As a new programmer, I could not figure out the solution to this issue, no matter how many answers I read in this or similar questions. So I'm sharing my solution for others like me arriving here from desperate searching (plus all the related questions looking for a fix are locked and link to this question). So here's an answer to your question that newbies like me can understand how and why to change our code to avoid this issue and have the variables return the values we expect. My issue is that when learning javascript, I assumed every time I wanted to modify a variable I had to start the line with var
like:
var myVariable = 1;
...
var myVariable = myVariable + 3;
when in reality, you should only put var
the first time (when you declare/initialize a variable). All other times after that, you have to start the line with the variable name and drop the var
like:
var myVariable = 1;
...
myVariable = myVariable + 3;
I didn't see an issue with how I was doing it at first, until I started using more functions, then these hoisting issues started to arise and I couldn't understand why, and I just assumed I couldn't use the same variable name across functions, or that I was unable to reference variables outside of the same function, or that I had to force creation/using global variables using some weird method like this.variable or window.variable, or something else weird.

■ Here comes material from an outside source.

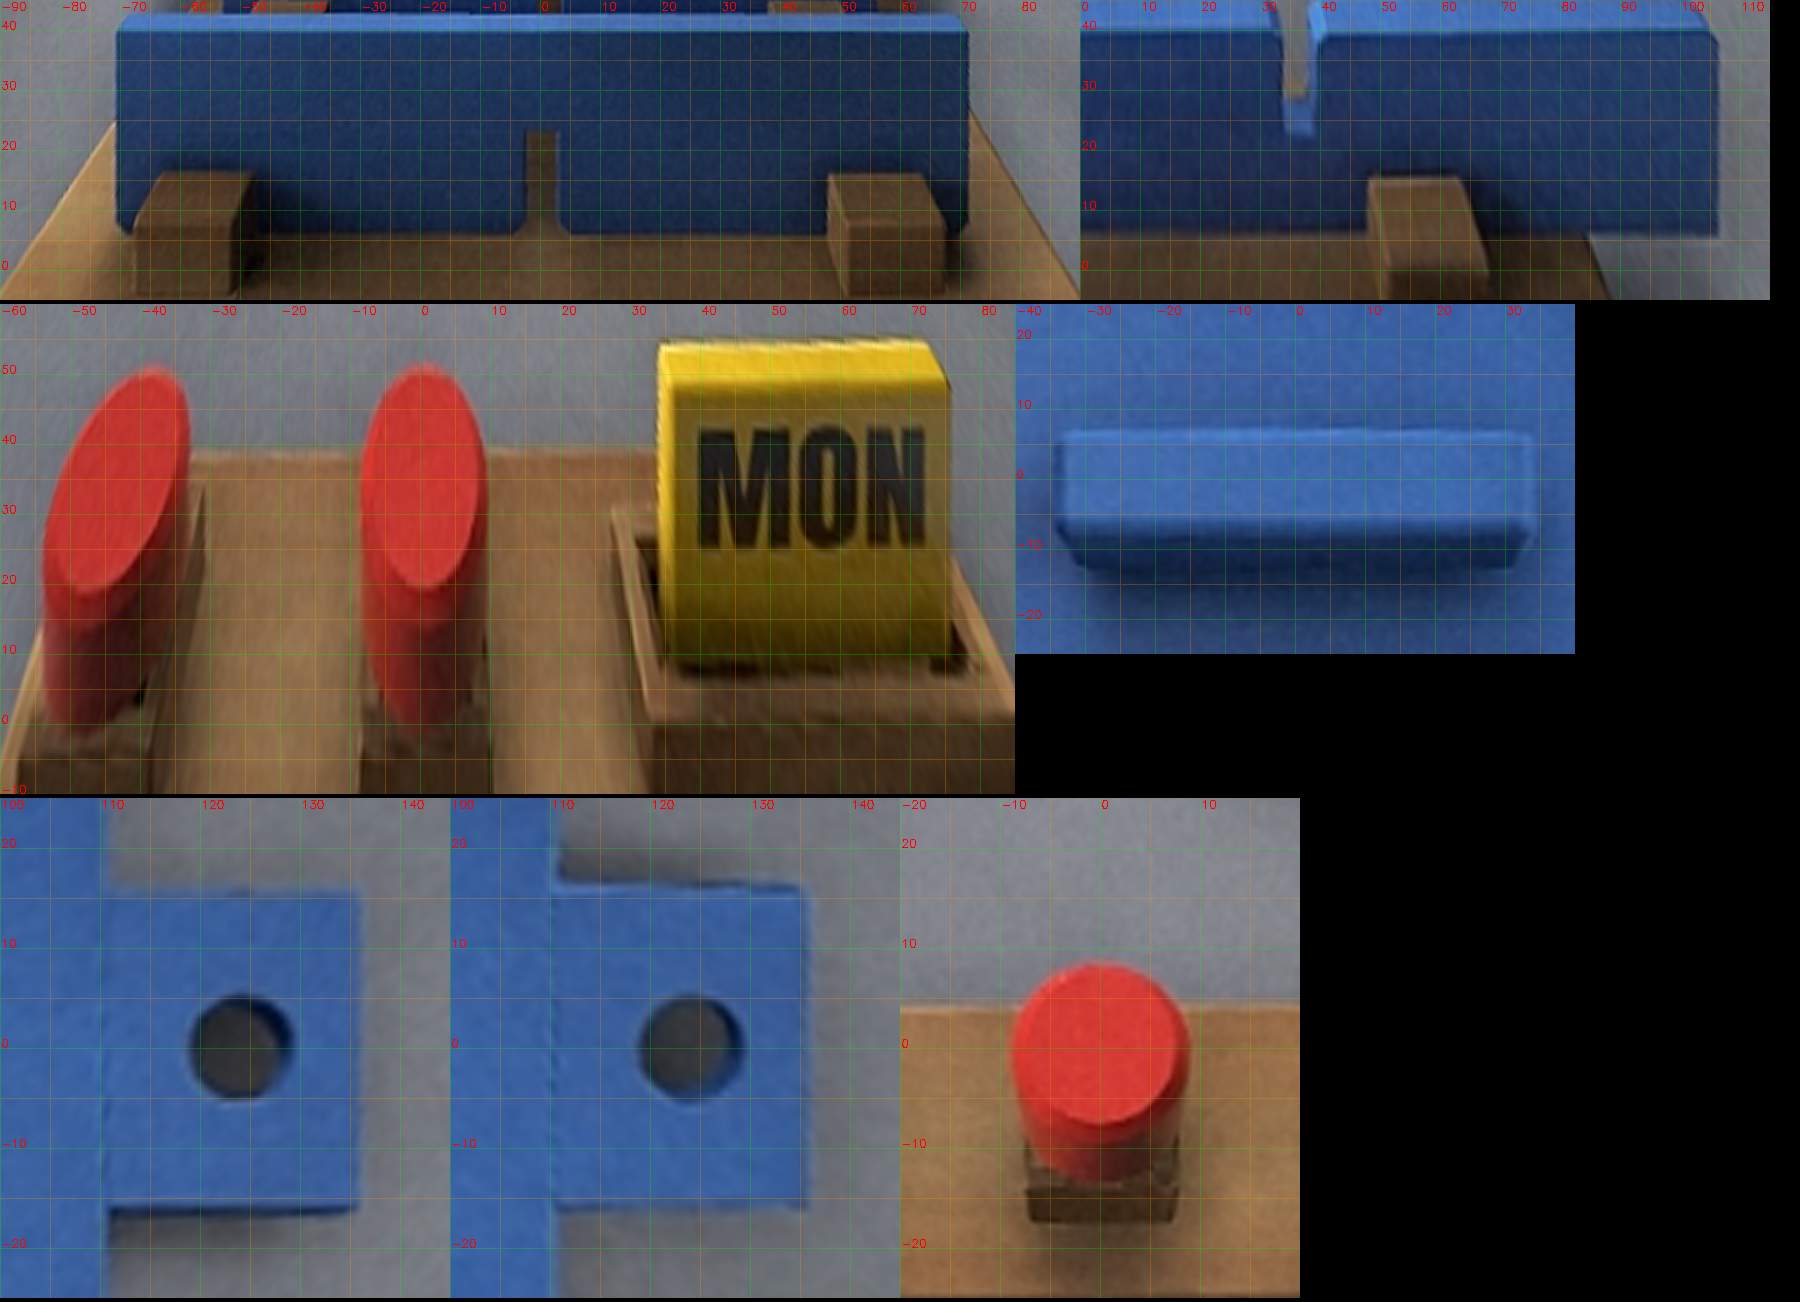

After I deleted all the places I had var
except for the first one per variable, my issues disappeared.
The same thing applies to your code. If you change this:
var x = 'set';
var y = function ()
{
if (!x)
{
var x = 'hoisted';
}
alert(x);
}
y();
(changing var x = 'hoisted';
to x = 'hoisted';
) to this:
var x = 'set';
var y = function ()
{
if (!x)
{
x = 'hoisted';
}
alert(x);
}
y();
then it works as you'd expect, and avoids hoisting.